Although we believe that our expectations with respect to forward-looking statements are based upon reasonable assumptions within the bounds of our existing knowledge of our business and operations, there can be no assurance that our actual results will not differ materially from any projected future results expressed or implied by such forward-looking statements. Additional factors that could cause results to differ materially from those described above can be found in our most recent annual report on Form 10-K and other documents subsequently filed by us with the Securities Exchange Commission.

Investors are cautioned not to rely too heavily on any such forward-looking statements. Forward-looking statements speak only as of the date they are made and we undertake no obligation to update or clarify these forward-looking statements, whether as a result of new information, future events or otherwise, except to the extent required by applicable law.
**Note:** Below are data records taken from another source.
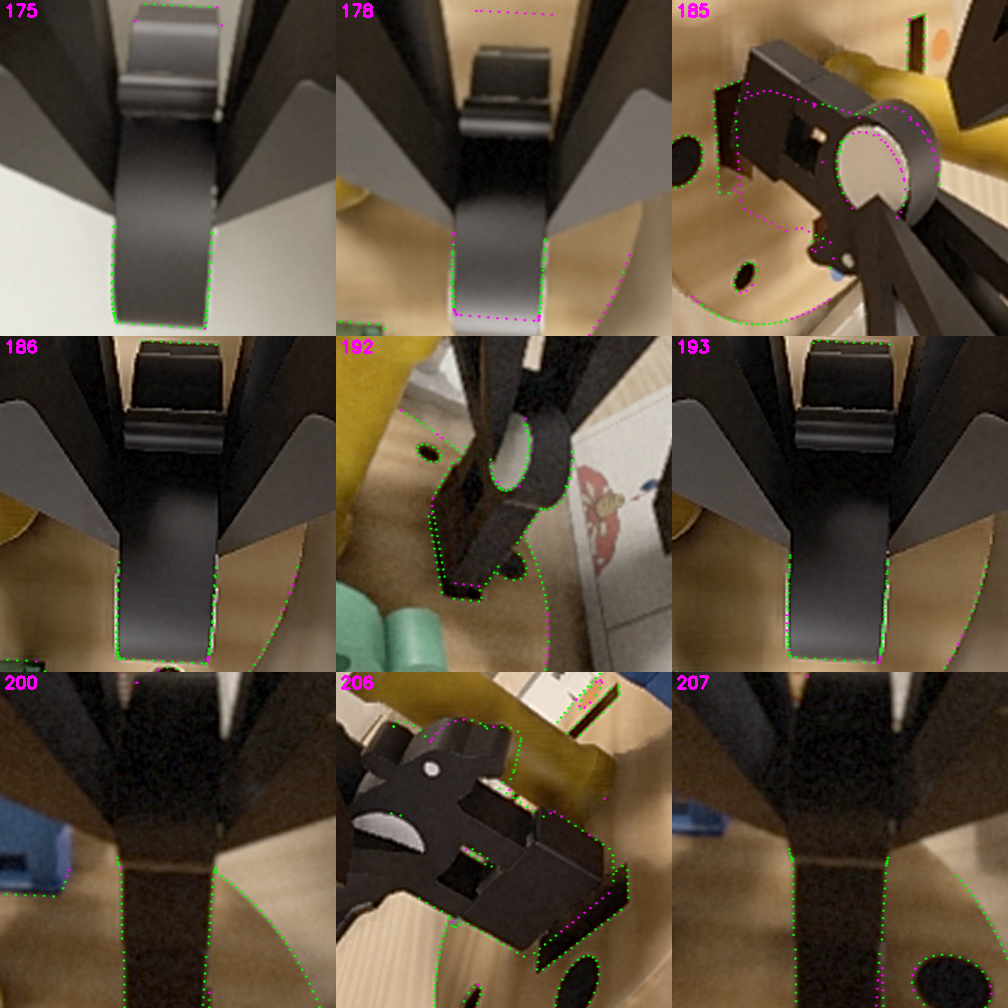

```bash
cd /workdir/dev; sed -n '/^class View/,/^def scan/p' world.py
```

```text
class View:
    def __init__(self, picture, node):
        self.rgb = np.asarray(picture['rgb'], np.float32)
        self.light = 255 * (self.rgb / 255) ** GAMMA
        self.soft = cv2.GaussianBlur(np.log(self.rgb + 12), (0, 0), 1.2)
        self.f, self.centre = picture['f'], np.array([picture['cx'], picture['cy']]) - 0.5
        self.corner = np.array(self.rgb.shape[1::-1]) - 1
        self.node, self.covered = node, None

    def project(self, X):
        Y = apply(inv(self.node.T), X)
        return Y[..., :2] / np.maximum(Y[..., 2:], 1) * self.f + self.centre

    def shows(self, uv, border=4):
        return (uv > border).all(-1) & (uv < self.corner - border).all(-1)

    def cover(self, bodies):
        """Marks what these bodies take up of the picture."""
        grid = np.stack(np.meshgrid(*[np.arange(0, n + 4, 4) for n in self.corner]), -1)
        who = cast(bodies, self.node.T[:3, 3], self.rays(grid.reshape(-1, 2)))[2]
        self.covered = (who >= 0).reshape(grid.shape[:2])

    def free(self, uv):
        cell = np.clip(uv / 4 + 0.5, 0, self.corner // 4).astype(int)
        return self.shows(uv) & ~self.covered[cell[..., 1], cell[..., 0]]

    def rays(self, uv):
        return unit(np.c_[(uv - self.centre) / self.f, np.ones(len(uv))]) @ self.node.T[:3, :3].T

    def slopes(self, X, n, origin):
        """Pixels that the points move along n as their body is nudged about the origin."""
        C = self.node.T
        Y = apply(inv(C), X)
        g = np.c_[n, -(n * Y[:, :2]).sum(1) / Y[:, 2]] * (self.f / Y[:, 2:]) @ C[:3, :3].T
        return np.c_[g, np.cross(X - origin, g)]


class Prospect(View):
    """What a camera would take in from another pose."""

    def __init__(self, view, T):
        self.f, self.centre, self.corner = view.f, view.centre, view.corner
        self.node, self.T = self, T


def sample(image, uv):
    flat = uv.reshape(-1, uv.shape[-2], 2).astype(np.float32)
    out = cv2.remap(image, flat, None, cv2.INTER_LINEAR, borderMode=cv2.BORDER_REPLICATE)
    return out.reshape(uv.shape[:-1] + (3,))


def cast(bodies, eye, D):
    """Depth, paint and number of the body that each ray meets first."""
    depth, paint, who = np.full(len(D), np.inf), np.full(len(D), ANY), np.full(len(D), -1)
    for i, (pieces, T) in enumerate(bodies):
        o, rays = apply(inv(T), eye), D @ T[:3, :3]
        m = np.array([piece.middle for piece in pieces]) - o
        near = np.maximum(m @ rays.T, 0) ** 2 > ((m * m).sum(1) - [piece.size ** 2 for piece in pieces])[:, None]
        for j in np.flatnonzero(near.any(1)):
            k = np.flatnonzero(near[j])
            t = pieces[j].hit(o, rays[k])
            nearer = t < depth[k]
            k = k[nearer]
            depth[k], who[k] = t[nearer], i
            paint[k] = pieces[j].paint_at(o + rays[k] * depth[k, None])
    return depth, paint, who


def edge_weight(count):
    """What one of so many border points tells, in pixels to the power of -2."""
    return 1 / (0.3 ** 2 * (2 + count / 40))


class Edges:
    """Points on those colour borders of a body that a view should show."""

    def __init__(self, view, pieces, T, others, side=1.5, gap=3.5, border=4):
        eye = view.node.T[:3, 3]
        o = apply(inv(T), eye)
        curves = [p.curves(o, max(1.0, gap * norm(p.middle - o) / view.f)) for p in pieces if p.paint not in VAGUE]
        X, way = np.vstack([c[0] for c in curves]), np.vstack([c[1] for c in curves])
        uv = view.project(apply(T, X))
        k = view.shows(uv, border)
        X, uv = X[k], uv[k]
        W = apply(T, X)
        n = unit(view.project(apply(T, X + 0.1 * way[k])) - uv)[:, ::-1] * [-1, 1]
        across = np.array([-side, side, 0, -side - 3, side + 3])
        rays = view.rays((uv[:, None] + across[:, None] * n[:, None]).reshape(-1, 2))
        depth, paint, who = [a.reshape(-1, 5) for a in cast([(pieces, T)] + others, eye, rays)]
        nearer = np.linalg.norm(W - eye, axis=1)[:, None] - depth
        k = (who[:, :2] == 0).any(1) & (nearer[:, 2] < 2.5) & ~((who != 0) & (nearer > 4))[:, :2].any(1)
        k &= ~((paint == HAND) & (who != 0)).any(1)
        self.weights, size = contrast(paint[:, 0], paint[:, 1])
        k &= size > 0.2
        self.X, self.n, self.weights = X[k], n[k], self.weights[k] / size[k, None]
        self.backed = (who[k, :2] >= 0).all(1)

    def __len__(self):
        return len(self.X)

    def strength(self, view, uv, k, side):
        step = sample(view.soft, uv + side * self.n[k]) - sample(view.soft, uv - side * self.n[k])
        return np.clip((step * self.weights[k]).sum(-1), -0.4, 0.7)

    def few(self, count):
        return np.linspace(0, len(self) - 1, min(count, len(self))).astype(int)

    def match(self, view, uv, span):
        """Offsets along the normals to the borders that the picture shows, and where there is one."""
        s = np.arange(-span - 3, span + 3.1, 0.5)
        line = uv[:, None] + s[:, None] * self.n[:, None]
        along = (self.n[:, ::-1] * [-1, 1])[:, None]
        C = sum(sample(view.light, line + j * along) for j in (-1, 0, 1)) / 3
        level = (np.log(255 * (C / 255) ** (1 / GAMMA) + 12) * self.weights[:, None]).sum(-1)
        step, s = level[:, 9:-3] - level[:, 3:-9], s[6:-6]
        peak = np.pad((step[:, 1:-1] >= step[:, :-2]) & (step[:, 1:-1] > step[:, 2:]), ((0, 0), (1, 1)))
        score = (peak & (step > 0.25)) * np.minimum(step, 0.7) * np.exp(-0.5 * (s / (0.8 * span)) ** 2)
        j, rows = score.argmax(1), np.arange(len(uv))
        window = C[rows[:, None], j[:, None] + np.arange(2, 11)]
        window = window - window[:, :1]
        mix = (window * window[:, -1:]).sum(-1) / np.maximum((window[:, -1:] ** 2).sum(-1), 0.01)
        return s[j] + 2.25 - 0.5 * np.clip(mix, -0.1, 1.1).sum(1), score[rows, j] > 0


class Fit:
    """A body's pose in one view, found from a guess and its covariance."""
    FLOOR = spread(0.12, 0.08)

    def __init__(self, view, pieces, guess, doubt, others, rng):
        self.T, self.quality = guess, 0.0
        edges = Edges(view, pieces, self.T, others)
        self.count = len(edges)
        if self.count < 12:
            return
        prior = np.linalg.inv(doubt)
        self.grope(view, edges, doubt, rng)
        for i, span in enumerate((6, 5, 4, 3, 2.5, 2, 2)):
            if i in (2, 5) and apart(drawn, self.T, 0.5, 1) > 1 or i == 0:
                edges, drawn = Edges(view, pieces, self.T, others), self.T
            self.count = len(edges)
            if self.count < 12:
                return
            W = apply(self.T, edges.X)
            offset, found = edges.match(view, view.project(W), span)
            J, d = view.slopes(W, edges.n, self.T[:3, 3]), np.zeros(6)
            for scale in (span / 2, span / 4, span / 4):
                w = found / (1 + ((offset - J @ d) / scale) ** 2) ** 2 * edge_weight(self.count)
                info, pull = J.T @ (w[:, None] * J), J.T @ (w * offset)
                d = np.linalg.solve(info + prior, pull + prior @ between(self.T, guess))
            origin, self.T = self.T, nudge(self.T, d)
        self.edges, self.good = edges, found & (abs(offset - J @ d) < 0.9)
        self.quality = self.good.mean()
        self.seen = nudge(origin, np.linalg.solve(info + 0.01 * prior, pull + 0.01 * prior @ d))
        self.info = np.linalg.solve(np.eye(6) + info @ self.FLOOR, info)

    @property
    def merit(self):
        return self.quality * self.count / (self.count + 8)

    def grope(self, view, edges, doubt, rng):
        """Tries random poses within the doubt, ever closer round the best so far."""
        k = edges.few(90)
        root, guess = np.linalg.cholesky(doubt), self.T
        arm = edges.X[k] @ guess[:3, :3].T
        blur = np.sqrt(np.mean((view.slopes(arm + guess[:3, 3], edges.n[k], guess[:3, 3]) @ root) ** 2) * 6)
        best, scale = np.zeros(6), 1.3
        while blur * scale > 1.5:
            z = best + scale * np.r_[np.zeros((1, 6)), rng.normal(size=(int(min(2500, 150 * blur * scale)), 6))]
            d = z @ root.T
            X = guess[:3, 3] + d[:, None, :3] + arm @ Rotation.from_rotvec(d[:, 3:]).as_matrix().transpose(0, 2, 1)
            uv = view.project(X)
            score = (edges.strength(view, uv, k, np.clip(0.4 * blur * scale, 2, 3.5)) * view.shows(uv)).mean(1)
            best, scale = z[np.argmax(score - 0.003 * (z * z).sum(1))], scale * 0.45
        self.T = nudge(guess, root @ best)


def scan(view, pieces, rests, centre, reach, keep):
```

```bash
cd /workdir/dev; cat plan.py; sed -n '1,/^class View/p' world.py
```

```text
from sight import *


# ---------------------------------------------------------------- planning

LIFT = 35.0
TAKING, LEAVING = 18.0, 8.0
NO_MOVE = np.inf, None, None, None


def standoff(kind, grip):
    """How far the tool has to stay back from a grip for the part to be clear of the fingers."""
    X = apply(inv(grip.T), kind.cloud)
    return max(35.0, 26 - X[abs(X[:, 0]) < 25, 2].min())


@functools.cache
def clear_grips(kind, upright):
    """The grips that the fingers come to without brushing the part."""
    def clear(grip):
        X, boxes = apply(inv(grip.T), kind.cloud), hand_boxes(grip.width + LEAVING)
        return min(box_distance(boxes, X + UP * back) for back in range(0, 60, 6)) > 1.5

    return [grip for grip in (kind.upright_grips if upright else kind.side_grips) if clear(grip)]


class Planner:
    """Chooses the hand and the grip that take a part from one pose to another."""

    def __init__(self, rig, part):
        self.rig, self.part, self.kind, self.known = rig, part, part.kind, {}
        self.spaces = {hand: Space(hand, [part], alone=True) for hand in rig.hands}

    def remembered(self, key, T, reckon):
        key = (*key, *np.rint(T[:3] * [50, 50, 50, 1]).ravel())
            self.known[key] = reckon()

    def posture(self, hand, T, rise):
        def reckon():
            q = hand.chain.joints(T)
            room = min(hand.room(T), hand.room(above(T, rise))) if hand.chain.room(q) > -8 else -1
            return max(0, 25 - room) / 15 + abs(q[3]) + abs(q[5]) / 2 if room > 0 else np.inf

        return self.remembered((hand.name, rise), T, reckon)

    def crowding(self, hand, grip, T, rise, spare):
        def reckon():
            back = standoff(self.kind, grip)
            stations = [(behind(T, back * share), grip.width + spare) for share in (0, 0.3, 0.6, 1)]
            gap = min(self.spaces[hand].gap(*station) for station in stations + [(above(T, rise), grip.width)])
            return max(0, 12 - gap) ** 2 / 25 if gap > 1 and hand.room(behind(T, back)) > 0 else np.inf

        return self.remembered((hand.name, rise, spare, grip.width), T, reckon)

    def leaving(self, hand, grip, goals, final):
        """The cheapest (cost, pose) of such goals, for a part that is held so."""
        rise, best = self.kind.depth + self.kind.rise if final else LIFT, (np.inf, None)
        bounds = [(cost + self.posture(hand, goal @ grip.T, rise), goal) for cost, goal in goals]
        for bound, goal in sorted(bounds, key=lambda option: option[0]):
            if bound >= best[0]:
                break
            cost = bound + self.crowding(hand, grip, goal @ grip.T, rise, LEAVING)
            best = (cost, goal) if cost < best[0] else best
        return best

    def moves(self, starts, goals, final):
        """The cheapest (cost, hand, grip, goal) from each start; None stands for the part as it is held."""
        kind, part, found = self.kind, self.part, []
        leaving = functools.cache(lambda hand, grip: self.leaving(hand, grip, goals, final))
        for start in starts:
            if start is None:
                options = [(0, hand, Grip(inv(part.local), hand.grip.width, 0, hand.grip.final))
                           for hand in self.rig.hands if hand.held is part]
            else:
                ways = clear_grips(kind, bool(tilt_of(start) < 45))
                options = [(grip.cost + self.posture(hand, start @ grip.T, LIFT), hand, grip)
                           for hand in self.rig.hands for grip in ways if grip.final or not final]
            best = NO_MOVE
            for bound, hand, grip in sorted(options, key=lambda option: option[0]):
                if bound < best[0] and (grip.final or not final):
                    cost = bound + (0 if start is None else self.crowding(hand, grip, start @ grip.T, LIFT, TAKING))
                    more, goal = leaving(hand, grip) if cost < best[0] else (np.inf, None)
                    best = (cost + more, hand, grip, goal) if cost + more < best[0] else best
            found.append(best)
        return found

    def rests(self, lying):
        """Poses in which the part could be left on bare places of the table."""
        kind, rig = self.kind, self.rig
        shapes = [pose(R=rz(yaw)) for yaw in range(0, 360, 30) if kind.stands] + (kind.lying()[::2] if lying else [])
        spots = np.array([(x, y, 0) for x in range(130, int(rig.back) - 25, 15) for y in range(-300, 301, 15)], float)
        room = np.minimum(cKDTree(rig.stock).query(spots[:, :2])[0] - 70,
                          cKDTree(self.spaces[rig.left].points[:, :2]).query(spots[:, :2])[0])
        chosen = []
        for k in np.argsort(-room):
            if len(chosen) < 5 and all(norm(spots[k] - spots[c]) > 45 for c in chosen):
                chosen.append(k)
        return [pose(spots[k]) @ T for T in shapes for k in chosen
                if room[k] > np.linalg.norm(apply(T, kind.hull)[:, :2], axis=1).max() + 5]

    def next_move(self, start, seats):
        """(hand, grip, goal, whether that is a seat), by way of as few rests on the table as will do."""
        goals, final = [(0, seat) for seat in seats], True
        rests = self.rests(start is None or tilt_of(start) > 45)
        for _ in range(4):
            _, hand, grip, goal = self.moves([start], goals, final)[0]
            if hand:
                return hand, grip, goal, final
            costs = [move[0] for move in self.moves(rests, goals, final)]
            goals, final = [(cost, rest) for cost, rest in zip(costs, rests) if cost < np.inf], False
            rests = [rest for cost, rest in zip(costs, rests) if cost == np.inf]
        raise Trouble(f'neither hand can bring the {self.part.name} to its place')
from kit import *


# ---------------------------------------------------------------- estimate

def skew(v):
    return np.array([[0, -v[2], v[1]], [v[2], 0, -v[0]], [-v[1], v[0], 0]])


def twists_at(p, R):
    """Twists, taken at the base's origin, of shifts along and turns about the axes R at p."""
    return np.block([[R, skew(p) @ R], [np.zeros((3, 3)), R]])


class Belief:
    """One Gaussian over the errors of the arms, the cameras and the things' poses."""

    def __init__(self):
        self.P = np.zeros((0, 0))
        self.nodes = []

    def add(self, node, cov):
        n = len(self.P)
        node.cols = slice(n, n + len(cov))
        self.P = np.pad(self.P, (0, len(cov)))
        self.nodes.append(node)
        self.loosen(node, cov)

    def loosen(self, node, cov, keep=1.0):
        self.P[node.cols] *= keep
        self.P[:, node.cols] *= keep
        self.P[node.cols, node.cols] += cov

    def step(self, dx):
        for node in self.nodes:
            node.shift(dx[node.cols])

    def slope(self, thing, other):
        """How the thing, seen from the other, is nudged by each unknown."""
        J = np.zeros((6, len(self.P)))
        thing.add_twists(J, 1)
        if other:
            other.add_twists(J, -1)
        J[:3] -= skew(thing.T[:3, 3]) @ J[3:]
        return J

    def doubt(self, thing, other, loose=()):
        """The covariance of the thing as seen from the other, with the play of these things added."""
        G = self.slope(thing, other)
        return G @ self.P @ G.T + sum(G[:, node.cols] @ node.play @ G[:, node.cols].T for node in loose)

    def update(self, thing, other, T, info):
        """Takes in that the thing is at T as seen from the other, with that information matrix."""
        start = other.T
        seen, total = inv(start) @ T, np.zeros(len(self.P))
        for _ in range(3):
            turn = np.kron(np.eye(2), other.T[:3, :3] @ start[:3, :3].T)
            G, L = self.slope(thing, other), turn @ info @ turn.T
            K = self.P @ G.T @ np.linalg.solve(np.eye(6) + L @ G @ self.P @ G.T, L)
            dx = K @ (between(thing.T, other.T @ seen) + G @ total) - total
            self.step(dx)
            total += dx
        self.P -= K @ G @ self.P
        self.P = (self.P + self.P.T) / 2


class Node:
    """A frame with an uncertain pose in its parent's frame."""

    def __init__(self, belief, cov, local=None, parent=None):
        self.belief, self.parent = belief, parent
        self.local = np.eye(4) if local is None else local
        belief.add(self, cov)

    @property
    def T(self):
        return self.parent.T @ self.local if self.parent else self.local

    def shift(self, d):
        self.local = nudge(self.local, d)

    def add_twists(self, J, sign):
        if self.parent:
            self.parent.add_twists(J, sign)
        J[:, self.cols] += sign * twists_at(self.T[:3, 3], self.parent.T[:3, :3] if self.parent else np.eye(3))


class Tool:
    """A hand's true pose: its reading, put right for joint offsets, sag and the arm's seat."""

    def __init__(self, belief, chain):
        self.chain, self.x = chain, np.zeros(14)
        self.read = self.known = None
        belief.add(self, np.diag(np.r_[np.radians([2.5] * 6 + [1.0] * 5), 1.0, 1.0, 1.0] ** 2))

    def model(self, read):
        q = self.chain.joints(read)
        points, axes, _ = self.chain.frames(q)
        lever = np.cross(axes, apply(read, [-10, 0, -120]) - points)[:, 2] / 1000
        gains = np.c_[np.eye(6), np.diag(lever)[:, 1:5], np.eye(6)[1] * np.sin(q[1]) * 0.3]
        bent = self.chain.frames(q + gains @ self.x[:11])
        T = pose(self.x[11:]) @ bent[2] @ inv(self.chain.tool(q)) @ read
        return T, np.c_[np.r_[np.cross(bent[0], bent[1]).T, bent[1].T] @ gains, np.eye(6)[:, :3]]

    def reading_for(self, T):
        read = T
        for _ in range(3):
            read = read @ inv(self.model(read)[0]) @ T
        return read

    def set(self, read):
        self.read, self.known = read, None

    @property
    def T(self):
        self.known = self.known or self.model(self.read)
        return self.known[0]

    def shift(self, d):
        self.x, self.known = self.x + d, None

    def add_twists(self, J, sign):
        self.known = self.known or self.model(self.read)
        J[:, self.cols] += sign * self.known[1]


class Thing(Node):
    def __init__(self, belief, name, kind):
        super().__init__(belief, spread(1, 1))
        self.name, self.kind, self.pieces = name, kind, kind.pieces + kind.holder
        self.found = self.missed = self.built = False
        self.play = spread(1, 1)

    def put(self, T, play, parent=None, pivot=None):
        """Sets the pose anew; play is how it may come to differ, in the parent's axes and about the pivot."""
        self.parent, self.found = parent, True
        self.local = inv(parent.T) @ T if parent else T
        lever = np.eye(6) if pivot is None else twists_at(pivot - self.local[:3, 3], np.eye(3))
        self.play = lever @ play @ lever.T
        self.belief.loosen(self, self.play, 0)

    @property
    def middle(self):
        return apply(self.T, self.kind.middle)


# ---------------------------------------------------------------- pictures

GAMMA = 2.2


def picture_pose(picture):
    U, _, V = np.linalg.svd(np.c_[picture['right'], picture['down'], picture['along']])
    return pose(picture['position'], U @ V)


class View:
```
Beth Shivak, Senior Vice President and Director of Corporate Communications

Beth.Shivak@atlanticunionbank.com, 804.327.5746

Bill Cimino, Senior Vice President and Director of Investor Relations

Bill.Cimino@atlanticunionbank.com, 804.448.0937

Source: Atlantic Union Bankshares Corporation

FAQ

What is the value of Atlantic Union's acquisition of Sandy Spring Bancorp?

The acquisition is valued at approximately $1.3 billion, based on Atlantic Union's closing stock price of $31.14 on March 31, 2025.

What is the share conversion ratio in the Atlantic Union-Sandy Spring merger?

Each share of Sandy Spring common stock was converted into 0.900 shares of Atlantic Union common stock, with cash paid for fractional shares.

What are the combined assets of Atlantic Union after the Sandy Spring merger?

Post-merger, Atlantic Union has $38.7 billion in total assets, $32.1 billion in deposits, and $30.0 billion in loans held for investment.

How does the Sandy Spring merger impact Atlantic Union's market position?

The merger creates the largest regional banking franchise in the lower Mid-Atlantic, combining the top regional banks in Virginia and Maryland.